За зиму я успела купить все необходимое для себя и ребенка, включая большой запас продуктов, детскую кроватку и стиральную машину «Малютка». Чувствовала я себя превосходно, и мои ежемесячные анализы были в полном порядке — Барон прикрепил меня к приличному медицинскому заведению. И вообще тысячи мелочей моей дальнейшей жизни были продуманы, упорядочены и раскрашены в нужный колер, и сама мысль, что они образуют разноцветную блестящую мозаику, приводила их и меня в искреннее восхищение. Немаловажной деталью этой мозаики был предстоящий осенью обмен московской квартиры на питерскую. В конце концов, мои предки жили в Петербурге, что, несомненно, делало честь их вкусу.

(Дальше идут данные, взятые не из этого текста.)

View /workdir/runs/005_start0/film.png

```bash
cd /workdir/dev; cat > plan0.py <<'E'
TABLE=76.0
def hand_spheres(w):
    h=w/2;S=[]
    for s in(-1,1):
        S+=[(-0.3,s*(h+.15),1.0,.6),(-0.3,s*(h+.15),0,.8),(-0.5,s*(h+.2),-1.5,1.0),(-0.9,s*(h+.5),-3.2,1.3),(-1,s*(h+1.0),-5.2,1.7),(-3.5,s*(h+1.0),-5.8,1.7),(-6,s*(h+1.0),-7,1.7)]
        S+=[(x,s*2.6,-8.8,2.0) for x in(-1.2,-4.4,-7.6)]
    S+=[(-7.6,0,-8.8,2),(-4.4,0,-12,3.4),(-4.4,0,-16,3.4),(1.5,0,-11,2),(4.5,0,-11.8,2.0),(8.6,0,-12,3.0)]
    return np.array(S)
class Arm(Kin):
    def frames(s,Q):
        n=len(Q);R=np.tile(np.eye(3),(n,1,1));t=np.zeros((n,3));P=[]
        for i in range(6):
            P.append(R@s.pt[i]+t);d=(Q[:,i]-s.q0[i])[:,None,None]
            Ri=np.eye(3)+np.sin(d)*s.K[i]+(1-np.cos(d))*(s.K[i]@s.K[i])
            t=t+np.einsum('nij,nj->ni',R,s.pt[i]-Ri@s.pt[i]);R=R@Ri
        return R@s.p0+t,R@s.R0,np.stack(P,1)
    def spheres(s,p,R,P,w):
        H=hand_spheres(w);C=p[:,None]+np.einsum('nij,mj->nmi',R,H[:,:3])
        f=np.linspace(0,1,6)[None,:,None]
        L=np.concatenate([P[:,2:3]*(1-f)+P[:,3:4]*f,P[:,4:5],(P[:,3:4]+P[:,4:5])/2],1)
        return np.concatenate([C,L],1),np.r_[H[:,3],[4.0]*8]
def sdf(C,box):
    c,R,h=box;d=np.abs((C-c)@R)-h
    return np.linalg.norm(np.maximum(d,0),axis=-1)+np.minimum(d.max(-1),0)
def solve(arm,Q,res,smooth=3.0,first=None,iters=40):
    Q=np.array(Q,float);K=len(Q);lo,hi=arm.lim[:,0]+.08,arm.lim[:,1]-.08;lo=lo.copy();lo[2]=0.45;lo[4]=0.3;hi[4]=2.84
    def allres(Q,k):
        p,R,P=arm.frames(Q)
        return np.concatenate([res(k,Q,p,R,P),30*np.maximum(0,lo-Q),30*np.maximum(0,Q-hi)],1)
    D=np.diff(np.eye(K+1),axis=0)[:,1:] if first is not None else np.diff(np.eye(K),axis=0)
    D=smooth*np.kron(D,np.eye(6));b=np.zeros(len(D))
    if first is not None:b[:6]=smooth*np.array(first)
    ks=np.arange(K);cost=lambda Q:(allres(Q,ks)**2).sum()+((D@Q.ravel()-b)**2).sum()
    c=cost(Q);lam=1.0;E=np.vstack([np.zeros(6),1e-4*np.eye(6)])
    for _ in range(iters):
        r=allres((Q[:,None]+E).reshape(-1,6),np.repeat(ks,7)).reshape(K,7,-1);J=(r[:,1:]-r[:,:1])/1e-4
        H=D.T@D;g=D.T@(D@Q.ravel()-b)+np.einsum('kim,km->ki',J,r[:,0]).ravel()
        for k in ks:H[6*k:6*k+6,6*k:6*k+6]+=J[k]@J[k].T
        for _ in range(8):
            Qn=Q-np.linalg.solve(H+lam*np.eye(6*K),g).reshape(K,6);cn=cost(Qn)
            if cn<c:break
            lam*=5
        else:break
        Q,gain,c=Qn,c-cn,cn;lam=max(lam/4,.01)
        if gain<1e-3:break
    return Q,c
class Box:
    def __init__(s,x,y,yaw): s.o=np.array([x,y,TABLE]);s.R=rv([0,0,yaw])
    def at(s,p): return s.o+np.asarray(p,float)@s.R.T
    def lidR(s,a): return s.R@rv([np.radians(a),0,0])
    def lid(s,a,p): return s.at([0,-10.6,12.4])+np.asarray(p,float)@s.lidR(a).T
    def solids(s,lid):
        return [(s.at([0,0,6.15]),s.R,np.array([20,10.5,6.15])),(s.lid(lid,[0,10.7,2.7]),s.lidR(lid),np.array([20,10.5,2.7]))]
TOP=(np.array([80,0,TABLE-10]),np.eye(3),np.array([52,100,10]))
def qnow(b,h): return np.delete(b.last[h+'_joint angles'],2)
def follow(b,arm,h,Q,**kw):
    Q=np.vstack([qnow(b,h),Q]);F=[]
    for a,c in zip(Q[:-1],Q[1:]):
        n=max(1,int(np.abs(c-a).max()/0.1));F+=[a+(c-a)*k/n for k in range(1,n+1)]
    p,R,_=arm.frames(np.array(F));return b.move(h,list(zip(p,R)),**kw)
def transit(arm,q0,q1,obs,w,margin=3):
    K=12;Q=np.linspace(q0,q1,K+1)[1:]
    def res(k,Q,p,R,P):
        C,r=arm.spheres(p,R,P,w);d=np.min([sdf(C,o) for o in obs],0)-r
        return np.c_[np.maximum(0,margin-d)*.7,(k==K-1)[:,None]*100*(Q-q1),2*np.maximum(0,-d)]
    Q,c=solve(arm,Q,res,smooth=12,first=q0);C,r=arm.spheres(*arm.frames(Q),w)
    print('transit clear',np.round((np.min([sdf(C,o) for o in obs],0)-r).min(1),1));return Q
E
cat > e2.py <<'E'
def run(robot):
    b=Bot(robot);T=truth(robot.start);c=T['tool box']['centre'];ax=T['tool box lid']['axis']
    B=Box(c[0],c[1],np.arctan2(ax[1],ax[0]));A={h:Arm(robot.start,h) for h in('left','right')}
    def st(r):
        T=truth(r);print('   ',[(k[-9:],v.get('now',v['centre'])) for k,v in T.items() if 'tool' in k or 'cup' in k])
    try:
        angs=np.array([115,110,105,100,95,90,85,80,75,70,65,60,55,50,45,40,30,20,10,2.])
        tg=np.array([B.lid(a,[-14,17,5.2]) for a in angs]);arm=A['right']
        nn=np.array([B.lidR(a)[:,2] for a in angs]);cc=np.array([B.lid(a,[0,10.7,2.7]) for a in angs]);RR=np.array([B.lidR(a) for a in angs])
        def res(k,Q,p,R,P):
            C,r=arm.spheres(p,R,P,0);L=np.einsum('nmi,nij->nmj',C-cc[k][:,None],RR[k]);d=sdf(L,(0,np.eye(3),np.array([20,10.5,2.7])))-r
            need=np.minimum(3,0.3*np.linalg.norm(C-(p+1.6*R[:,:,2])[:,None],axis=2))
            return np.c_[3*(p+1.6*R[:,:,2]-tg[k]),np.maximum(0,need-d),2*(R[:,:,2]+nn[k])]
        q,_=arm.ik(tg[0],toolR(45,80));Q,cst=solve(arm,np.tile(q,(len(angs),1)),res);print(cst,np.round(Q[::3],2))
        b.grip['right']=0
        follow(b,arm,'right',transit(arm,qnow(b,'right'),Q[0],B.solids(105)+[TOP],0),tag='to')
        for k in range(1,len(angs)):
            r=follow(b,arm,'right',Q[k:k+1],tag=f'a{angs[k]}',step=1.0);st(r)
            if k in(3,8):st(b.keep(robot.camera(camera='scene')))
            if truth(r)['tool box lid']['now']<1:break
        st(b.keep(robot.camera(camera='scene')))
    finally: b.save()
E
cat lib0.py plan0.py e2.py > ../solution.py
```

— Кошки на душе не скребут? — спросил меня как-то Барон, когда мы с ним опробовали мое новенькое приобретение, имевшее ранг мечты.
— Никогда, — сказала я, покривив душой, — но с марта, когда перестану работать, будет тяжеловато. Такое уж незабываемое лето, доктор, выдалось!
— А попробуй, — кивнул он на мою покупку, — выплеснешь и забудешь, а заодно и меня развлечешь.